IETF Person' : We have a clear policy and steps to make sure that
every participant sees and reads that policy. We also
provide training to those in leadership positions, such as working
Group Chairs and higher level chairs.


>
> Lawyer: Have you ever sanctioned anyone for violating it?
>
> IETF: No.

IETF person' : The IETF is largely self enforcing. There is not
generally any centralized recording of
 minor, self correcting, violations of the IETF's norms of behavior, but
I am personally have heard from people who complained about behavior that would
be problematic from an anti-trust standpoint, and forced that behavior to stop.

>
> Lawyer: What would happen if I started talking about price fixing at a
> meeting?
>
> IETF: I hope someone would tell you to stop.

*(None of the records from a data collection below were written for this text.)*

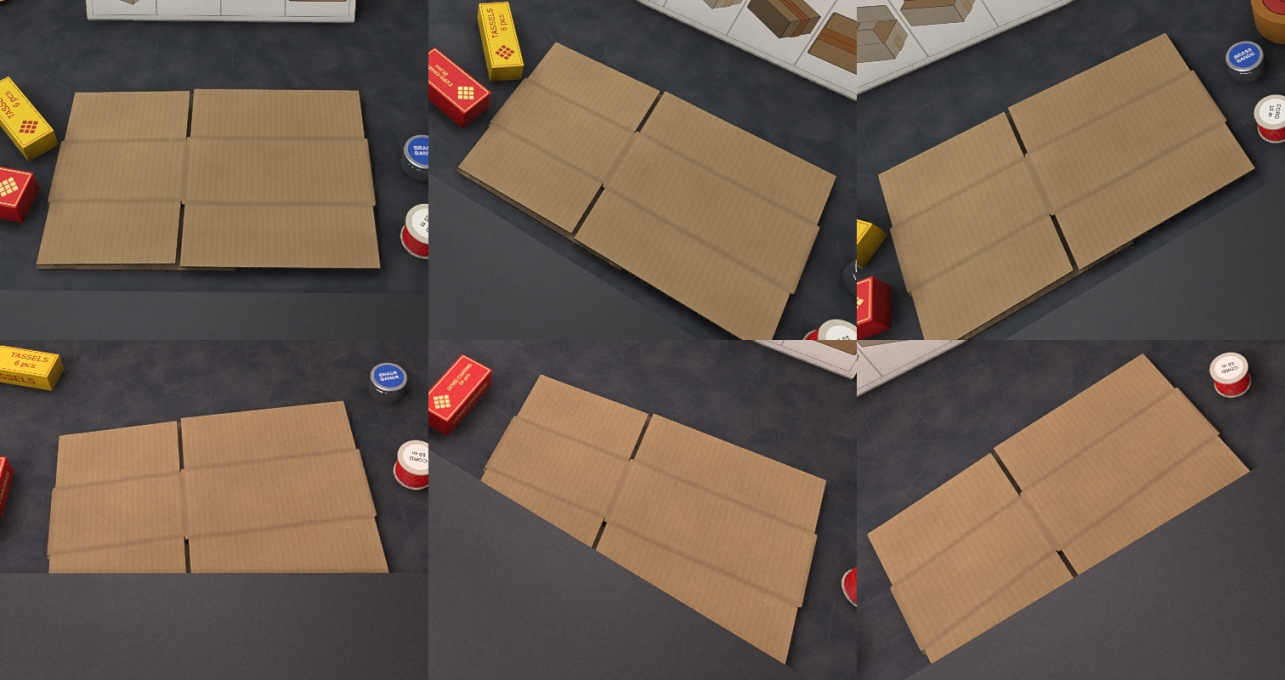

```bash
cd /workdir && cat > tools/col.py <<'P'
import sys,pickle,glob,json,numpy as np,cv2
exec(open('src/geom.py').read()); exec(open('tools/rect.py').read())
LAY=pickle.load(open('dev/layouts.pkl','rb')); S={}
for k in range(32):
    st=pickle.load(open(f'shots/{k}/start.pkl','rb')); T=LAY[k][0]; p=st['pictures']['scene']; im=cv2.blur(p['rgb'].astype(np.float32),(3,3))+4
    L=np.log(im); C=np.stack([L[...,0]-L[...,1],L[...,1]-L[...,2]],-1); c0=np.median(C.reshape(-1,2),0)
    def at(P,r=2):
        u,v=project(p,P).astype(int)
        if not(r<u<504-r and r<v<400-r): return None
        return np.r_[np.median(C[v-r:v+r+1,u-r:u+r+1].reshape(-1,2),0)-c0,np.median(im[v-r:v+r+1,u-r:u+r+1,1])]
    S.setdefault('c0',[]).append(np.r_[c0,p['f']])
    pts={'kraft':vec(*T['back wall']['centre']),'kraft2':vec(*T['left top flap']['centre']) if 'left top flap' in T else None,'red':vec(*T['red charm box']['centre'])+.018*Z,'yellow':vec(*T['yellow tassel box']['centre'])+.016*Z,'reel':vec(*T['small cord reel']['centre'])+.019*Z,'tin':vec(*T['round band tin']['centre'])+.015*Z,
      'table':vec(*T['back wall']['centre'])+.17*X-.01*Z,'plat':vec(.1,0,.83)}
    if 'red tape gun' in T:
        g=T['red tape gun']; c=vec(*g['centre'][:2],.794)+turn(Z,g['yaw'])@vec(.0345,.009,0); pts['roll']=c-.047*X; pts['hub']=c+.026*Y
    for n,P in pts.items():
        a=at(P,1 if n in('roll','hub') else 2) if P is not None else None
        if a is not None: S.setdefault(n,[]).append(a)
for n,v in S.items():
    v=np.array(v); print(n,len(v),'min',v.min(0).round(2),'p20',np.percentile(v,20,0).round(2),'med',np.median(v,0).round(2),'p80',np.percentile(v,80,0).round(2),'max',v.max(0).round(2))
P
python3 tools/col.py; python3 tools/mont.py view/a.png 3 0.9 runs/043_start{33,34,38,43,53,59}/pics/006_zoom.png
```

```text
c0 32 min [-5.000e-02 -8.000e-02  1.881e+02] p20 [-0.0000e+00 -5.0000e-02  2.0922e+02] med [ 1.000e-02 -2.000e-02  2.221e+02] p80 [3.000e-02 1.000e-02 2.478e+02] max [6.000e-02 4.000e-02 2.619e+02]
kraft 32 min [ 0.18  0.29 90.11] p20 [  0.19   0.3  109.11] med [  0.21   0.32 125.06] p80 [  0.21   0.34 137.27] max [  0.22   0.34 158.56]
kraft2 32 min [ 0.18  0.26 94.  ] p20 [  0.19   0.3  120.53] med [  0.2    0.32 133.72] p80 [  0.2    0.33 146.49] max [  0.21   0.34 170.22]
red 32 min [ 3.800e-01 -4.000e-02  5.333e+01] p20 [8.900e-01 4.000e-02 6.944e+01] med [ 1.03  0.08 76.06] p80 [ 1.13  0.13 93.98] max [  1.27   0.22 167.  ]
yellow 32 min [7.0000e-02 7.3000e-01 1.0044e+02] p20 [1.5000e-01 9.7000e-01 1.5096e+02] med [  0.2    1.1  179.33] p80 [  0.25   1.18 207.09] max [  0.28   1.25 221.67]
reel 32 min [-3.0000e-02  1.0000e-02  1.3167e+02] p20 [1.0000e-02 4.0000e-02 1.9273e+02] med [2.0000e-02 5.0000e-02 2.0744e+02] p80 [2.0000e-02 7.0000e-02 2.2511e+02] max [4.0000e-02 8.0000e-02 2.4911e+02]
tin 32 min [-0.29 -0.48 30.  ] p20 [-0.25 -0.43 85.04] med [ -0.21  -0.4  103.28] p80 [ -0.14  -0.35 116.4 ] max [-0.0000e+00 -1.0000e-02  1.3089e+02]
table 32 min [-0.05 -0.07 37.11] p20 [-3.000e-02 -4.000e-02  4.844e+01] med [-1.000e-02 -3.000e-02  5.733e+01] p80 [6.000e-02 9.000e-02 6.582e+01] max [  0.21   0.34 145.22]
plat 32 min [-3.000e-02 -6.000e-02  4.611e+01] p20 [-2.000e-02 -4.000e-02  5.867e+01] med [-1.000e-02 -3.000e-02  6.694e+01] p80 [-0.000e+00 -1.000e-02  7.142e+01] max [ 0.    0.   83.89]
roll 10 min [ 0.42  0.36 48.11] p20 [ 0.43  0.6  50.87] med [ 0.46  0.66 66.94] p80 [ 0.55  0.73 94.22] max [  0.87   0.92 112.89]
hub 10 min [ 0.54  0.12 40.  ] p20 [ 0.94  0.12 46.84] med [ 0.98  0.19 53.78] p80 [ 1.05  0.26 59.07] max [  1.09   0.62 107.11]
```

IETF person' : Based on our chair training, the Chairs should
immediately tell them to stop. Based on my experience,
various people in the audience would complain to the Chairs if for
some reason they didn't pick up on it first.

>
> Lawyer: What would happen if I didn't?
>
> IETF: Probably nothing.

IETF person' : The IETF is notorious for the strength of its
self-policing. Trust me, you don't want to get a line of IETFer's
waiting to blast you at the microphone. Of course, the Chairs could
and would tell you to sit down or even force you to leave the room or
terminate the session outright, depending on how persistent and
disruptive you were. On the mailing lists, there are similarly
mechanisms to remove people who do not follow the rules, and those
mechanisms are used from time to time.

>
> This would not impress any judge I know.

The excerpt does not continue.